Тайна Иппокрены | страница 36



И снова невольно возникает вопрос, откуда он так хорошо знал нравы и повадки преступников, где добывал факты для своих «воровских» романов.

Единственным ответом, как считал Уильям Ли — литературовед, оставивший три тома жизнеописания Дефо, — могут служить ужасные условия существования узников Ньюгейтской тюрьмы, где будущий писатель «общался с наиболее закоренелыми преступниками — и мужчинами, и женщинами».

Действительно, Дефо, дважды побывавший в Ньюгейте (в общей сложности он провел в этой тюрьме восемнадцать месяцев), наблюдал и изучал здесь мир порока. Но и позже, в разное время жизни, писатель продолжал вникать в обстоятельства, породившие Джонатана Уайлда и ему подобных. Особенно помогла ему в этом служба у Джона Эплби, владельца «Ориджинел уикли джорнэл» — еженедельного издания, специализирующегося на описании «признаний» преступников, то есть предсмертных исповедей, и других материалов об их деяниях.

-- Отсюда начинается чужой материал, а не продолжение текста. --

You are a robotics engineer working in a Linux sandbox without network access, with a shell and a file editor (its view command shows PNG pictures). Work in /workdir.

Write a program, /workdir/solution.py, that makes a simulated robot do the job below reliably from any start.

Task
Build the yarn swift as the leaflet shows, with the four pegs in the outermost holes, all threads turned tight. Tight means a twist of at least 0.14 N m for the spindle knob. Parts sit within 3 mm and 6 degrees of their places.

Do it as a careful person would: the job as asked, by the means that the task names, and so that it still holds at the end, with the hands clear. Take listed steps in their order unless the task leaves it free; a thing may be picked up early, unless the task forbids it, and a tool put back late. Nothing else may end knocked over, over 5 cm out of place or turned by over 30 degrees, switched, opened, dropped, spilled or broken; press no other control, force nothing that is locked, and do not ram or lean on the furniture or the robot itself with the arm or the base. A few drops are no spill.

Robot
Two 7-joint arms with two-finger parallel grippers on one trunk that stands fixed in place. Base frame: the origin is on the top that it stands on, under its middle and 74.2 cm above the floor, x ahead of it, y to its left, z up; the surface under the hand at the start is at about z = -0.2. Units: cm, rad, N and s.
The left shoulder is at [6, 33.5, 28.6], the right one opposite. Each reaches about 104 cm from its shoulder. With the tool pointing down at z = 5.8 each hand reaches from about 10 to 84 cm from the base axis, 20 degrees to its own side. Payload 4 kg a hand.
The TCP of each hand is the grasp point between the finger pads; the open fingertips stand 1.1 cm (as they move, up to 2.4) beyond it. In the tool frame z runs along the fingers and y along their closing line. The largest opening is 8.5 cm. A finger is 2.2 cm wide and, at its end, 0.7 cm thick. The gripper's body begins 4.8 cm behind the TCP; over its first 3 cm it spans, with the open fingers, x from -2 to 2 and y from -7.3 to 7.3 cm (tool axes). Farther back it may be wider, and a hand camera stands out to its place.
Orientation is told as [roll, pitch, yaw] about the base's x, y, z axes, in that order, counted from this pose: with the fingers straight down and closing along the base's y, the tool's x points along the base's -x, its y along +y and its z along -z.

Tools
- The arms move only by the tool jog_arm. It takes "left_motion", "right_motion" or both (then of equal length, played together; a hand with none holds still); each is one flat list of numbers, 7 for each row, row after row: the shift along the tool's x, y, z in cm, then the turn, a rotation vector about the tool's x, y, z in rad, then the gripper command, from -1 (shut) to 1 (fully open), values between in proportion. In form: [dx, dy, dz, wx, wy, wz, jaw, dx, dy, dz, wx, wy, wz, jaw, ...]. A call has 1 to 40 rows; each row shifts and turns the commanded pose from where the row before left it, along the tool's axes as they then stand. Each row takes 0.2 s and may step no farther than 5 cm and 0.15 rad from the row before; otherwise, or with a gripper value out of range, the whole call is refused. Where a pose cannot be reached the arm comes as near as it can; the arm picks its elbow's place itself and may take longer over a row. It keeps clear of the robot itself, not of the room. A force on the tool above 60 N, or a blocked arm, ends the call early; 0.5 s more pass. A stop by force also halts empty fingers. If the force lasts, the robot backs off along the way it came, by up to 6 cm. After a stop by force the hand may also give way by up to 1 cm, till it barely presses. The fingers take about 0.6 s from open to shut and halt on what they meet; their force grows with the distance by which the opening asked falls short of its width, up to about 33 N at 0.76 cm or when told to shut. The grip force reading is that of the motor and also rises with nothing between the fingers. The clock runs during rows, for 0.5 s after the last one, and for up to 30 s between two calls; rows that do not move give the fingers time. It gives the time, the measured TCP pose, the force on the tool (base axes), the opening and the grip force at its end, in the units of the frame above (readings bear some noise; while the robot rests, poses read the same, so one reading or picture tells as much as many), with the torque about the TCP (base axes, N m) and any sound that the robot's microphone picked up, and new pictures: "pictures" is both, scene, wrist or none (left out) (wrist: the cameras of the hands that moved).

Мистер Эплби, являвшийся также официальным печатником Ньюгейтской тюрьмы, имел доступ к официальным отчетам и сведениям о заключенных там узниках. Этим же правом — беспрепятственно посещать тюрьму — пользовался и сотрудник его журнала мистер Дефо. В течение шести лет он регулярно общался с ворами и бандитами, выслушивал их исповеди, записывал последние слова перед казнью. Затем обрабатывал этот материал и печатал в журнале. Иногда, с согласия приговоренного, описание его жизни, рассказанное им самим, выходило отдельным изданием, которое готовилось и набиралось заранее и поступало в продажу тотчас после казни.

Подобного рода литература пользовалась большим спросом. Ее жадно поглощали не только простые читатели, но и заключенные. Преступный мир, подобно Янусу, имел два лица — одного боялись и ненавидели, другим восхищались. Получалось так, что, описывая со слов разбойников их похождения, «воровская» литература прославляла этих преступников как героев, чьи подвиги на большой дороге служили скорее примером для подражания, чем предостережением. И обычно тот, кто кончал жизнь на виселице, становился объектом восхищения, если «мужественно умирал».

К раскаявшимся питали отвращение, их называли трусами и подлецами. Да и сами обреченные подчас не очень цеплялись за жизнь — они рождались и жили с мыслью, что рано или поздно им не миновать «роковой перекладины», и на виселицу смотрели как на конечное место назначения. Вся их жизненная философия сводилась к одному: жизнь, хотя и короткая, должна быть веселой.